Each photo passed by in a blur as Jones Miller scrolled throughhisInstagram feed. Him. Warren Cox. The man she was certain she was going to marry just three months ago. A certainty built more on inertia than romance, but a certainty, nonetheless. She had been wiped from his page like she had never existed. Five years’ worth of anniversary posts gone in what felt like an overnight erasure. Quickly replaced by a blond-haired, blue-eyed debutante who had a toothy smile and a pronounced mole above the left corner of her stained red lips.

Jones zoomed in on the diamond ring taking over his most recent photo. Smiling faces and a balloon arch announcing their engagement. An acidic taste crowded the back of Jones’s tongue as she read through the comments of ex-friends who had chosen Warren in the split. Even the friends who had been hers first, their solo to shared custody breaking apart in the wrong direction.

The door to the small room snapped open. Jones ducked her head on instinct. She was usually the only person in the Reserves Room, the small collection of textbooks set aside for law students like her who couldn’t afford books that cost as much as her rent to serve as a doorstop for nine months. This was one of the few times Jones wished she still had her locs instead of the buzz cut she now donned instead. Locs were much easier to hide behind, even if it was the kind of hairstyle that stole attention and curious eyes. Sometimes even the curious, and disrespectful, touch.

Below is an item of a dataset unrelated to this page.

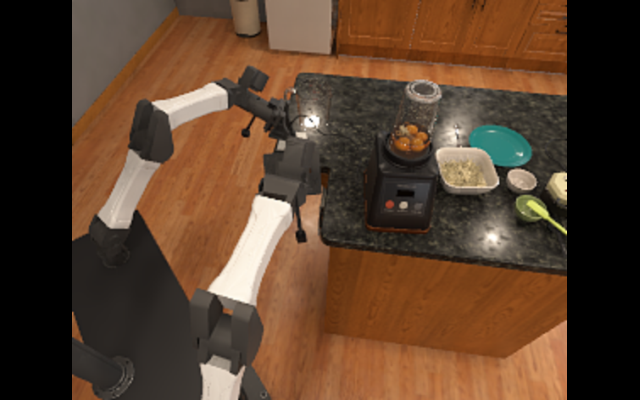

Dianna Ellis rounded the corner in a blur. Even after two years, Jones was unsettled by the frequency at which Dianna seemed to vibrate. They didn’t have anything in common. Where Jones was rough around the edges, Dianna was spit shined to a squeaky-clean gleam. Everything about Dianna seemed inauthentic. Her straight teeth purchased with expensive dental procedures, her waist-length sew-in. Her always made-up face and designer everything. Jones couldn’t help but roll her eyes. Everything about Dianna screamed plastic. But worse, she didn’t share the inherent mistrust that Jones had learned to have toward her mostly white classmates. Dianna didn’t approach them with the hesitancy Jones’s parents had taught her. And she most certainly did not have Jones’s back like Jones had expected their first day of 1L Orientation.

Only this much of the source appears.